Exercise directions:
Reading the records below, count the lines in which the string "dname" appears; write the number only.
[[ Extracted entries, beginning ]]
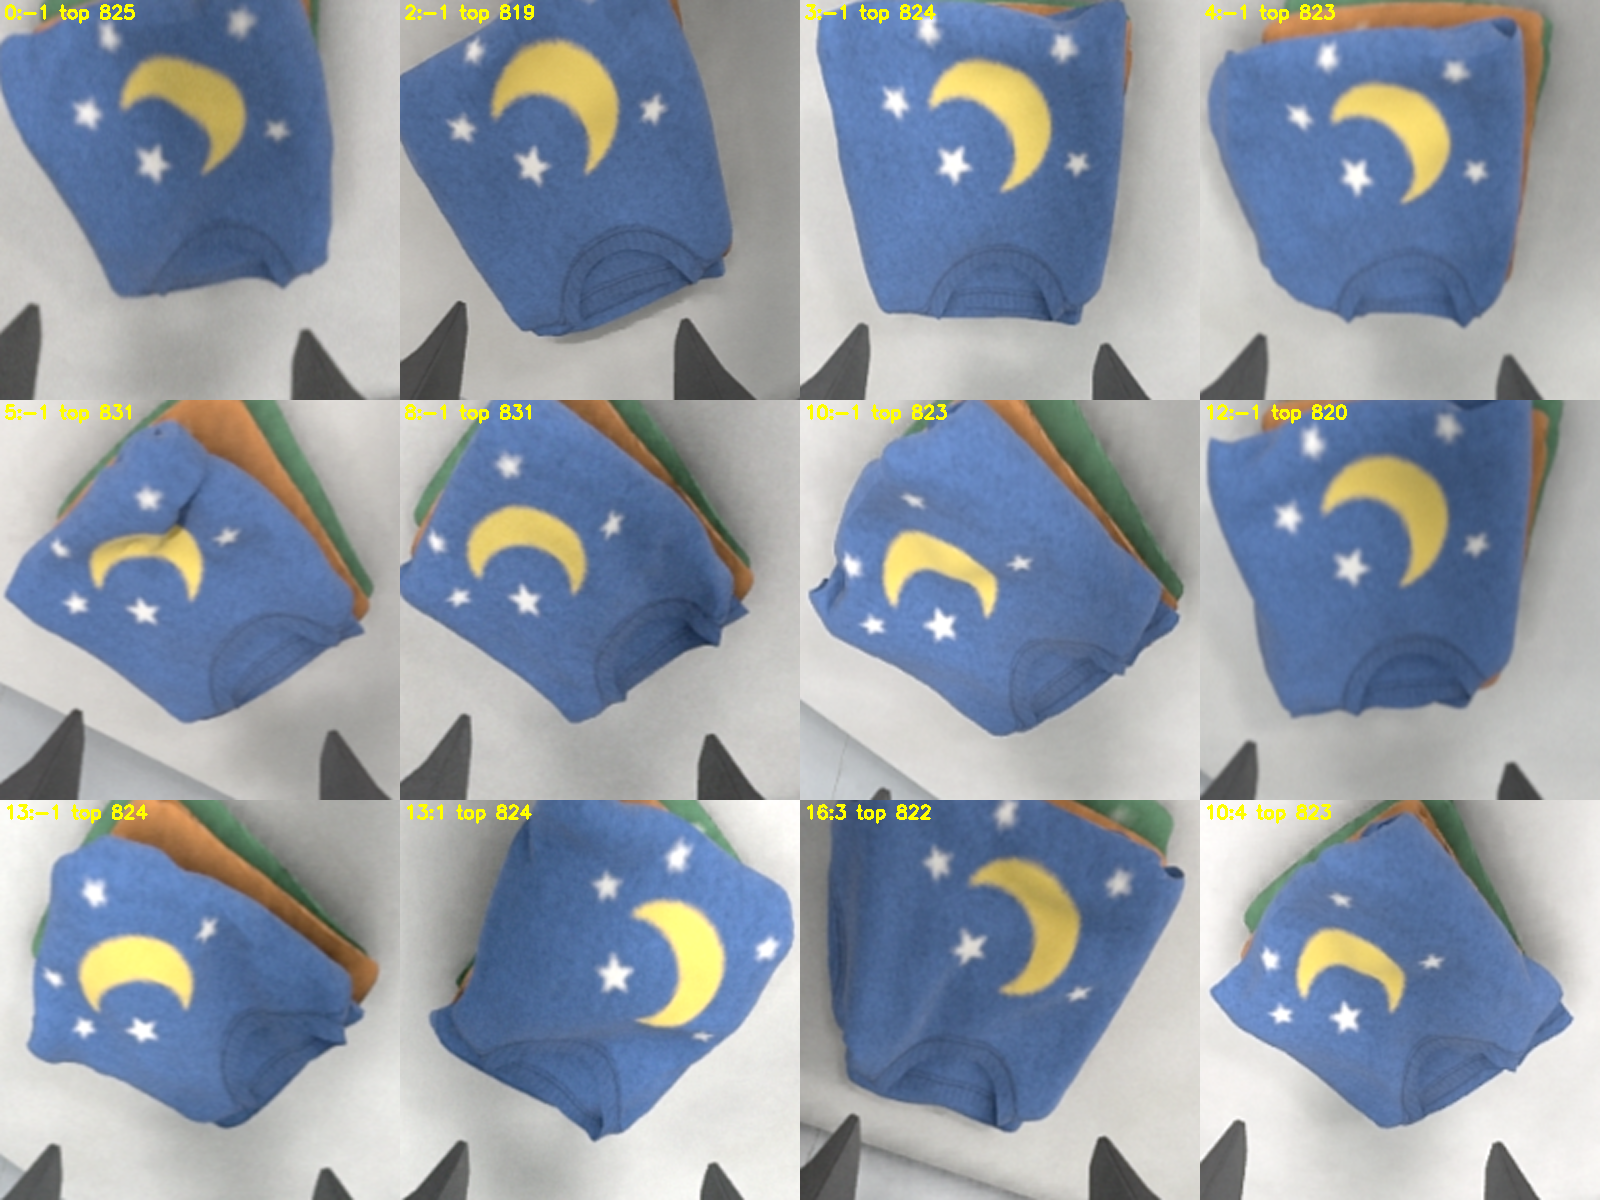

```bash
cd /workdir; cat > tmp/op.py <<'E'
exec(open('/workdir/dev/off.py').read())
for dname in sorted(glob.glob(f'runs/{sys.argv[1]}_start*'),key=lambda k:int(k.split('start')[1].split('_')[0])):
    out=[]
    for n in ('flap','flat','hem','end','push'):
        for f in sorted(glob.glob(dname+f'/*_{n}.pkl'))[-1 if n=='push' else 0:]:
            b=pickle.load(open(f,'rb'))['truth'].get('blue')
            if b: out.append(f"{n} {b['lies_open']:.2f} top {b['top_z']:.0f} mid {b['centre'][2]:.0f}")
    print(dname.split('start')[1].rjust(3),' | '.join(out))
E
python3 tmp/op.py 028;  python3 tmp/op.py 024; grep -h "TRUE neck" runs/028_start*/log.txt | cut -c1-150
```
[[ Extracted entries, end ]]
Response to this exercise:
3